Artificial intelligence makes it easier to create simple copies of people. But we're not that much further along than we were in 1966.
© Egypt Business Directory

Telefonica plans holograms

Telefónica is planning to introduce hologram telephony by 2026, whereby callers will be visible as 3D images. The technology uses VR glasses and is currently being tested in Munich. A joint project involving several providers, including Telekom, Vodafone and O2, is working on standards for cross-network holography. The required bandwidth is 20 megabits per second. O2 and Bitkom see great potential, especially in a professional context and for personal contacts, despite the need for additional devices such as VR glasses.
Deepfakes are getting better

The Alibaba Group has developed "Animate Anyone", an advanced technique for realistically animating people in photos. This new method shows significant improvements over previous approaches, but still has weaknesses with eyes and hands. The developers plan to release both demo and source code, which increases the potential for abusive deepfake applications.

WhatApp has avatars

WhatsApp now allows you to create an avatar based on a single photo. This global function allows subsequent personalisation of the avatar. Users can use their avatar as a profile picture or sticker and respond to status messages. Photo creation complements the manual method, whereby the photo is only used for this purpose and then deleted.
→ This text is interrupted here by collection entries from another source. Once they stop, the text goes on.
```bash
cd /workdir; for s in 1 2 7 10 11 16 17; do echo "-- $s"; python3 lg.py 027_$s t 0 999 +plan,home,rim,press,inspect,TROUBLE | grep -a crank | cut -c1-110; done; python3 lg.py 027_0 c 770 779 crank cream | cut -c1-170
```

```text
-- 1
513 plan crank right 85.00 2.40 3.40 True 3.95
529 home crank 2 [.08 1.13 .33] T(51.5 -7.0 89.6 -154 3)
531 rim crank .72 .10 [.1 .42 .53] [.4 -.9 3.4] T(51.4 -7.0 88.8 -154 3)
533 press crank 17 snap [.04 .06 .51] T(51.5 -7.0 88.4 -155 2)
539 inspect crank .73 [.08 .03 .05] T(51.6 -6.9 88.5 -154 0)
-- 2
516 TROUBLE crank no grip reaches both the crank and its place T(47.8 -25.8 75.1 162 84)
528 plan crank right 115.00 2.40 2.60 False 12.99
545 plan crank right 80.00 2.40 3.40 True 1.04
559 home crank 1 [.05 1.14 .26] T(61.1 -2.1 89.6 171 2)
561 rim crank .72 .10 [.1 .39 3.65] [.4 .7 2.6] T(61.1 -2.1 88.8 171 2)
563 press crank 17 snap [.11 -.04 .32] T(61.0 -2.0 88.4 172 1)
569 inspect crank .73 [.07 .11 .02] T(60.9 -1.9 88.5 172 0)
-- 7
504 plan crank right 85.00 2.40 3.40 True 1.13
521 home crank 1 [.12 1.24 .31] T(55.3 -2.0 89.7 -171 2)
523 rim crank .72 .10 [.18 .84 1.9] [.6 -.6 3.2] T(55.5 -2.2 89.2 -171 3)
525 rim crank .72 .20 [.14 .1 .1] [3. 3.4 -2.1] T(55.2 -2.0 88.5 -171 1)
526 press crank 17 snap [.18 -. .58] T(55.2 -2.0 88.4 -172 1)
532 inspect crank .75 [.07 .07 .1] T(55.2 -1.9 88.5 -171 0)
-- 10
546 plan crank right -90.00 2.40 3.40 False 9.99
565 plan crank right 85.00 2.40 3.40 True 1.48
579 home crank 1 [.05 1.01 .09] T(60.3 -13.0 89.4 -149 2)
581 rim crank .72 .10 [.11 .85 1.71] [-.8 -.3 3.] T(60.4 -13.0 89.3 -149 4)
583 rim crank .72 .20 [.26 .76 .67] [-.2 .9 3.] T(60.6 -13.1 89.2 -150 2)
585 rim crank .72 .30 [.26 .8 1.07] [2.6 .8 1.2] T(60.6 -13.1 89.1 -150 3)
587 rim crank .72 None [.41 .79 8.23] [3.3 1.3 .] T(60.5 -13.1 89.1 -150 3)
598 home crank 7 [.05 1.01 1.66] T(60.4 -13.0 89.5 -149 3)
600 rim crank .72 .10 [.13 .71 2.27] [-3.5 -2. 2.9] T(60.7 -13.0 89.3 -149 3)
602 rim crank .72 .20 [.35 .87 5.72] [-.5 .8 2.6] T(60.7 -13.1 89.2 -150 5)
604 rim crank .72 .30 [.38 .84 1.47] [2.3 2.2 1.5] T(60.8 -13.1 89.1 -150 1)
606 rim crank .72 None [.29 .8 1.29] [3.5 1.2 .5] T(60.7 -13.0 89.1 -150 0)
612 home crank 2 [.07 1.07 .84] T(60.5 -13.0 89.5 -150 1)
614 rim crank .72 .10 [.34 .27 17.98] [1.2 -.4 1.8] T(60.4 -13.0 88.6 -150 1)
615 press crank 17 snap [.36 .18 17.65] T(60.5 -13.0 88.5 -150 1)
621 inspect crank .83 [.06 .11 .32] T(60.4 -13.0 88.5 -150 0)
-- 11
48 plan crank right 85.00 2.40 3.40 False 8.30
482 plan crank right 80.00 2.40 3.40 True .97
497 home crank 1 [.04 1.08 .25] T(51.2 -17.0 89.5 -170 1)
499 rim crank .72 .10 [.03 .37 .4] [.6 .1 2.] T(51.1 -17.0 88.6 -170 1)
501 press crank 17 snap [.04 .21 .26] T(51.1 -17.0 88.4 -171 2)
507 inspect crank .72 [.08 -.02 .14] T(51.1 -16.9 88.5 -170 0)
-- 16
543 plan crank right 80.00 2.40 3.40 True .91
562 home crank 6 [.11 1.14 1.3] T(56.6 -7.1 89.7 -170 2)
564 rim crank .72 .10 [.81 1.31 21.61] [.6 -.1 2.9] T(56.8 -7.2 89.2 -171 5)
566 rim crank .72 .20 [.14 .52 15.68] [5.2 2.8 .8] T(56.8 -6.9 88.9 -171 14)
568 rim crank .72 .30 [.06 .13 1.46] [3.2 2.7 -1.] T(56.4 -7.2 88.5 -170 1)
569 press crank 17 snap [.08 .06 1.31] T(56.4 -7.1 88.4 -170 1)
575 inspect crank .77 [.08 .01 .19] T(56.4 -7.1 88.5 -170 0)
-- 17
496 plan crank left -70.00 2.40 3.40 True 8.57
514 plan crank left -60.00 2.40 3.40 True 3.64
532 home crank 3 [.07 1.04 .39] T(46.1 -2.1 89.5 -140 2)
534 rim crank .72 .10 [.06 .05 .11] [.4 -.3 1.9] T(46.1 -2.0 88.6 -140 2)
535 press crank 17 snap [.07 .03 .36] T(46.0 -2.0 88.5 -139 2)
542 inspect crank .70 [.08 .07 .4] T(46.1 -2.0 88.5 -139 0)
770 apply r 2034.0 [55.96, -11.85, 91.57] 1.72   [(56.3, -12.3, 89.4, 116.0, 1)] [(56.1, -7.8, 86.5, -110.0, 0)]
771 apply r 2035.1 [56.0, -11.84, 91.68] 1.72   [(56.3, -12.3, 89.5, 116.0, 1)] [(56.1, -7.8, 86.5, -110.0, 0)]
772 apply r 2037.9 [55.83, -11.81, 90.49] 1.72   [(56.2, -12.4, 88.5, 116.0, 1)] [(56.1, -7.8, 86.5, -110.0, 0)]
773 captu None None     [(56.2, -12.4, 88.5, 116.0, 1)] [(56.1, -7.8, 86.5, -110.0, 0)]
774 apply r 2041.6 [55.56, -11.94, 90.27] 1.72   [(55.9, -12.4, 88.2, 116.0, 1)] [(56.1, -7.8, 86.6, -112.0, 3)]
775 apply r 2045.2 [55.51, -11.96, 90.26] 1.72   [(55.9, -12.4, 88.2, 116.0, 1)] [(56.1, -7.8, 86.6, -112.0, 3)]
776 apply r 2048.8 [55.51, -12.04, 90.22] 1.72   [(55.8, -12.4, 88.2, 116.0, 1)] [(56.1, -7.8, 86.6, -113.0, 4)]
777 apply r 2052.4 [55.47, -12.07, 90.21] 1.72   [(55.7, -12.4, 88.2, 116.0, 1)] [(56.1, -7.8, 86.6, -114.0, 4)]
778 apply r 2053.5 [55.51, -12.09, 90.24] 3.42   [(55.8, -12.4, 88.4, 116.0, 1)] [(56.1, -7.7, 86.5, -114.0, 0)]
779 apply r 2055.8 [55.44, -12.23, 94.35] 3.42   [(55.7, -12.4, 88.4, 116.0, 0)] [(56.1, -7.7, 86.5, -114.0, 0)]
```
However, early tests show that the function still has room for improvement.
Wombo has avatars

The new Wombo Me app from the creators of the Dream by Wombo AI art app allows users to create multiple lifelike avatars with just one selfie. Users can represent themselves as celebrities or film characters and try out different styles. The app offers a fast and user-friendly experience, with some avatar packs free and others paid.


ChatGPT fails Turing test

In an online Turing test study, the Eliza programme developed in 1966 convinced more people of its humanity than the free version of ChatGPT (GPT 3.5). Even the more advanced GPT 4.0 could not pass the Turing test. Human judges interacted with various "witnesses", including humans and AI models. Eliza achieved a success rate of 27 per cent, which was higher than that of all GPT 3.5 versions and some GPT 4 variants.